Трумэн поначалу казался открытым для таких аргументов, и он назначил Ачесона и либерала Дэвида Лилиенталя разработать план, который должен был быть представлен Организации Объединенных Наций. Они рекомендовали создать международное Управление по атомному развитию, которое могло бы контролировать все сырье, используемое для создания такого оружия, в том числе и в Советском Союзе, и запретить все последующее производство А-бомб. Вполне вероятно, что Советский Союз отверг бы этот план, поскольку он позволял Соединенным Штатам сохранить свой собственный небольшой запас, не позволяя Советам разрабатывать свой. Однако Трумэн обеспечил отказ Советского Союза, когда уполномочил Бернарда Баруха, финансиста, настроенного резко антикоммунистически, представить в ООН пересмотренный вариант плана Ачесона-Лилиенталя. Новый план предусматривал санкции против нарушителей и оговаривал, что ни одна страна не может использовать право вето Совета Безопасности, чтобы избежать наказания за такие нарушения.[285] Когда Советы настаивали на праве вето в таких вопросах, американцам казалось, что Сталин полон решимости самостоятельно разрабатывать атомное оружие и что никакое соглашение невозможно. К концу 1946 года исчезли последние надежды, пусть и небольшие, на смягчение гонки атомных вооружений, которая впоследствии пугала весь мир.
НЕ СМОТРЯ НА ТО, что первые месяцы 1946 года стали поворотным пунктом в отношении официальной Америки к Советскому Союзу, они не привели Соединенные Штаты к абсолютно последовательной, открыто антисоветской политике. Трумэн дал это понять в частном порядке, написав матери и сестре после ораторского выступления по поводу «железного занавеса»: «Я ещё не готов поддержать речь мистера Черчилля».[286] До начала 1947 года он был более твёрд, чем раньше, но оставался несколько нерешительным, отчасти потому, что все ещё учился на работе, и не решался на резкие изменения в политике, которые могли бы значительно усилить напряженность в отношениях с Советским Союзом.

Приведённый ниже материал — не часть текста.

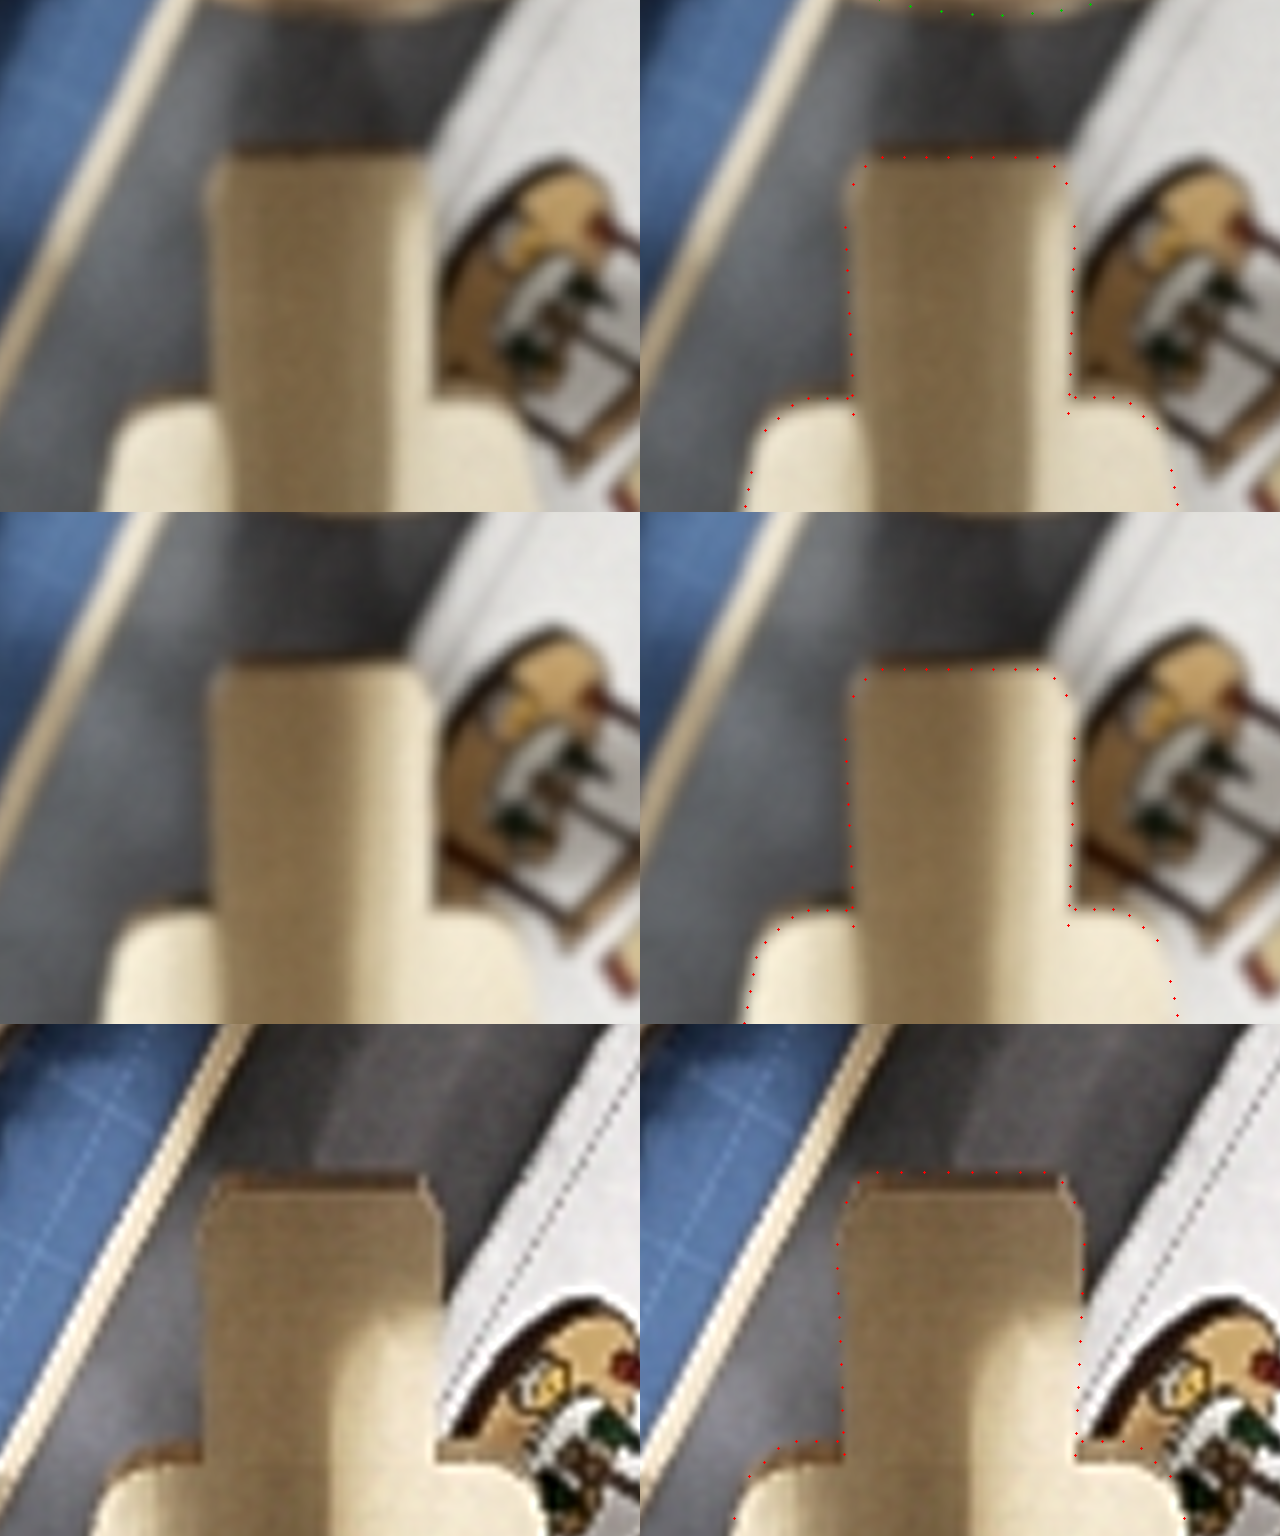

Некоторые из этих колебаний были обусловлены общественным мнением внутри страны. На самом деле об этом было трудно судить на протяжении почти всего 1946 года, но большинство американцев, вероятно, были менее обеспокоены поведением СССР в то время, чем высшие должностные лица Трумэна. Конечно, были признаки того, что некоторые люди жаждали политики жесткости, если это принесёт порядок в международные отношения. Ведущие радиокомментаторы, включая Г. В. Кальтенборна и Эдварда Р. Марроу, с пониманием относились к такому подходу, особенно в отношении Западной Европы, которую практически все оттенки американского мнения считали наиболее стратегически важным регионом мира.[287] Издания Люса, «Лайф» и «Тайм», предлагали крайне тенденциозные отчеты о вероломной деятельности коммунистов, особенно в Азии. Люс отказывался печатать нелестные для Чан Кайши репортажи, в результате чего один из ведущих репортеров, Теодор Уайт, с отвращением подал в отставку.[288] Другие, менее пристрастные авторы также опубликовали в 1946 году работы, которые, возможно, укрепили мнение начитанных американцев. Брукс Аткинсон, ведущий культурный критик, и Джон Фишер, известный редактор журнала, по отдельности отправились в Советский Союз в 1946 году и написали статьи и книги со своими выводами. Фишер давно изучал Россию; ни он, ни Аткинсон не были настроены антисоветски. Тем не менее оба они пришли к выводу, что Советский Союз — это полностью закрытое общество. Книга Фишера «Почему они ведут себя как русские» (1946) была выбрана клубом «Книга месяца» и разошлась тиражом в сотни тысяч экземпляров.